Saturday 19 October 2019

What people are saying about Boris's deal

Charles Moore in the Telegraph today:

The real difference between the May era and the Johnson one concerns what happens next. If Mrs May’s deal had got through in March, it would have failed to clear the poisoned political atmosphere. With Mr Hammond still in place as Chancellor and Britain locked in the Customs Union, our direction of travel in relation to the EU would have been slowly back in. Sensing that the Leave campaign had lost in all but name, and that the Government did not mind this, British officialdom would have signalled to Brussels that it was back in business. The Establishment’s culture war against the 17.4 million Leave voters would have launched a new offensive.
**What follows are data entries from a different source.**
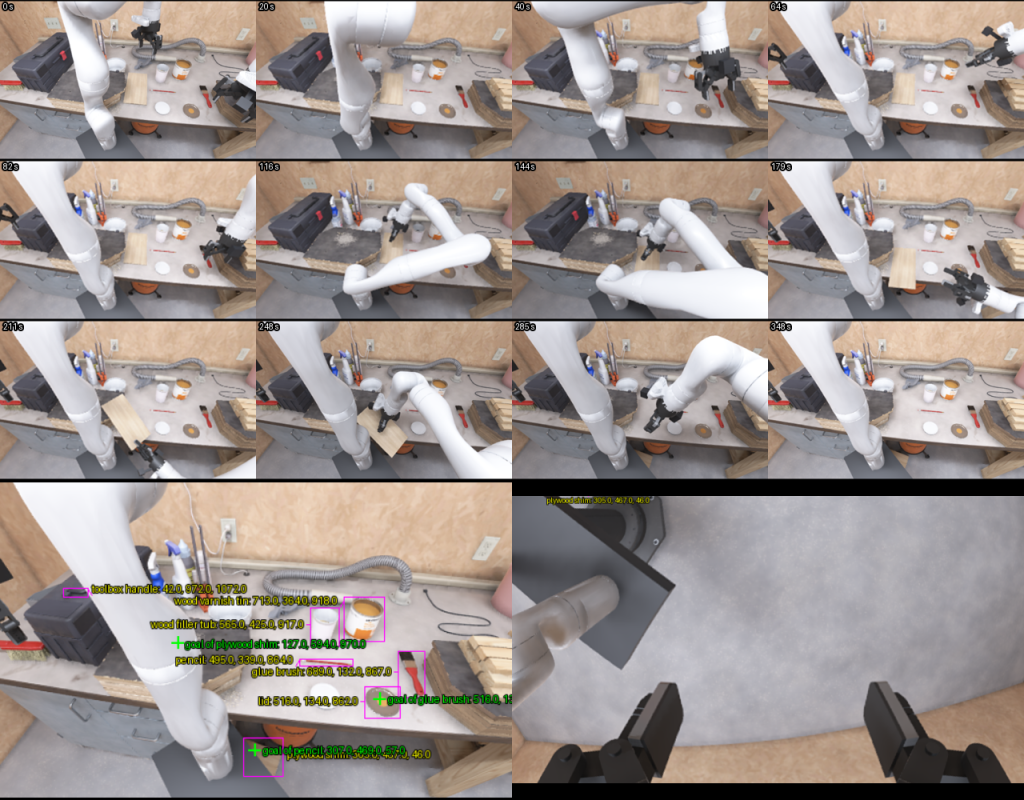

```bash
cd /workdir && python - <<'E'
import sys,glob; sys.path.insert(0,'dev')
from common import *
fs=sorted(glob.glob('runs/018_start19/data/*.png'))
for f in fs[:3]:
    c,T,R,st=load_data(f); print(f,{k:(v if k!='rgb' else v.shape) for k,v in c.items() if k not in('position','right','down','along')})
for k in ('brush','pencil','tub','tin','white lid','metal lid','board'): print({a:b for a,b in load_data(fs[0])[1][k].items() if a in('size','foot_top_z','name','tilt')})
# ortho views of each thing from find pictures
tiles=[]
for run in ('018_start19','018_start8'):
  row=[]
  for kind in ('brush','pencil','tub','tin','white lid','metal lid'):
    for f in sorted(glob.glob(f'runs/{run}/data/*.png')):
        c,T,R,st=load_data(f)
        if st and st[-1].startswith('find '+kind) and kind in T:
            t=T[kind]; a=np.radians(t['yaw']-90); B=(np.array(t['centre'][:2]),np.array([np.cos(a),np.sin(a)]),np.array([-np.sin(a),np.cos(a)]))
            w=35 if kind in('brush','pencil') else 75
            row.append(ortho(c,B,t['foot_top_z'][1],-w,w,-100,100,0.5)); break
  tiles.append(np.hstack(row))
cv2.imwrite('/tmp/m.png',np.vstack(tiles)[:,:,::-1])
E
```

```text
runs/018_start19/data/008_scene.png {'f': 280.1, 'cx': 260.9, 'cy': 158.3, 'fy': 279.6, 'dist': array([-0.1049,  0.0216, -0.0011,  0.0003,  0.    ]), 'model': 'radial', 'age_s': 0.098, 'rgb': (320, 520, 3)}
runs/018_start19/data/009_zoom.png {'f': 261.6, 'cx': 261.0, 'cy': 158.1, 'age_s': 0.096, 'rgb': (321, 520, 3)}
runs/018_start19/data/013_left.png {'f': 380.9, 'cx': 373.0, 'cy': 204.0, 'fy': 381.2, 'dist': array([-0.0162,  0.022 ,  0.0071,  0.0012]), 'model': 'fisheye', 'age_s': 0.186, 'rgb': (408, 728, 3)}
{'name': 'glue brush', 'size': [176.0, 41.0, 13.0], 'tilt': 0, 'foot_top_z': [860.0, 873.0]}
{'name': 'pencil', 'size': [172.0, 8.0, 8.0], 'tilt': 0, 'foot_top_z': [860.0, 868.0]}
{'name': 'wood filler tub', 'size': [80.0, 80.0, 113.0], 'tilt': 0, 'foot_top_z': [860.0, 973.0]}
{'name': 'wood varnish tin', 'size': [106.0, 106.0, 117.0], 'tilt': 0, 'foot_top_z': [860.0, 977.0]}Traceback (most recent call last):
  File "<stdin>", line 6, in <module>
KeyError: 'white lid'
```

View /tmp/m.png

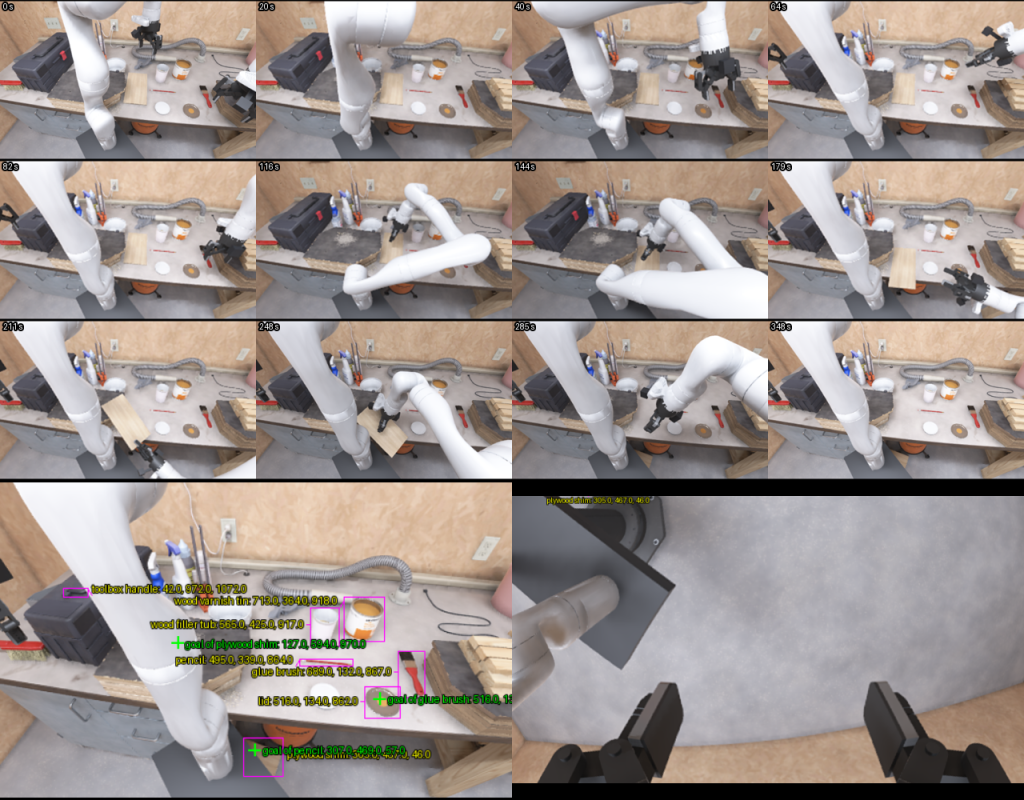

If the Government wins today’s vote – and if MPs avoid nullifying it by voting for a second referendum or another extension – the political atmosphere is transformed. After three years of failure, we shall have success. After three years of deadlock, we shall have breakthrough. In the endless political contest between hope and fear, hope will have triumphed. Yesterday, I heard the BBC’s Adam Fleming referring to “Boris’s infamous phrase: ‘Get Brexit done’.” If those words are infamous to the BBC, you can bet they resonate in the country.

Charles Utley, son of the great T.E. Utley, on Facebook (reproduced by his kind permission):

The first thing to be said about this deal is that it is significantly different from Mrs May's. Many of us, I suspect, feared that Mr Johnson would simply accept almost all of the previous deal and just make two or three tiny changes to it. That is not what has
happened. Yes, of course, there are parts of Mrs May's agreement in this one. It would be very odd if there weren't. But the Johnson deal is different in several very important respects.

The headlines, understandably, are all about the demise of the backstop. That is vital. If we had left the EU without being able to enter trade deals with non-EU countries we might as well not have bothered at all. And it is also vital that Northern Ireland should be in the UK's customs area, not the EU's customs union.

But I accept that there are aspects of Northern Ireland's treatment in this deal which are not perfect. Allowing the EU to decide which goods going from Great Britain to Northern Ireland are at risk of going into the Republic and should therefore be subject to tarrifs is far from ideal, though the fact that the scheme will be administered by the UK is some consolation.

In the long term, the VAT provisions could become detrimental to Northern Ireland. One must hope that that potential problem can be overcome.

But the reality is that the nonsensical theory that having a customs border between Northern Ireland and the Republic would somehow breach the Belfast Agreement and lead to lots of nationalist violence has stuck. The EU could never have been persuaded that it has always been a myth. Any deal had, somehow, to cater for the EU's illogical prejudices about the "hard border". Mr Johnson's solution is vastly superior to Mrs May's.

The long term aims, as set out in the political declaration, are also much more beneficial to the UK than those Mrs May proposed. The aim now is to have a decent free trade agreement with the EU without requiring us to adopt all the EU's excessive regulation. It must be our aim to be able to prosper outside the EU while still being able to trade freely with its member states. That is the aim of the EU and UK as expressed in the political declaration.

I must grasp the nettle. Yes, I think this is a deal which should be supported. I know many of you will call me a traitor who should be hanged, drawn and quartered for letting down the "clean Brexit" cause. I must be strong and take your criticism like a man.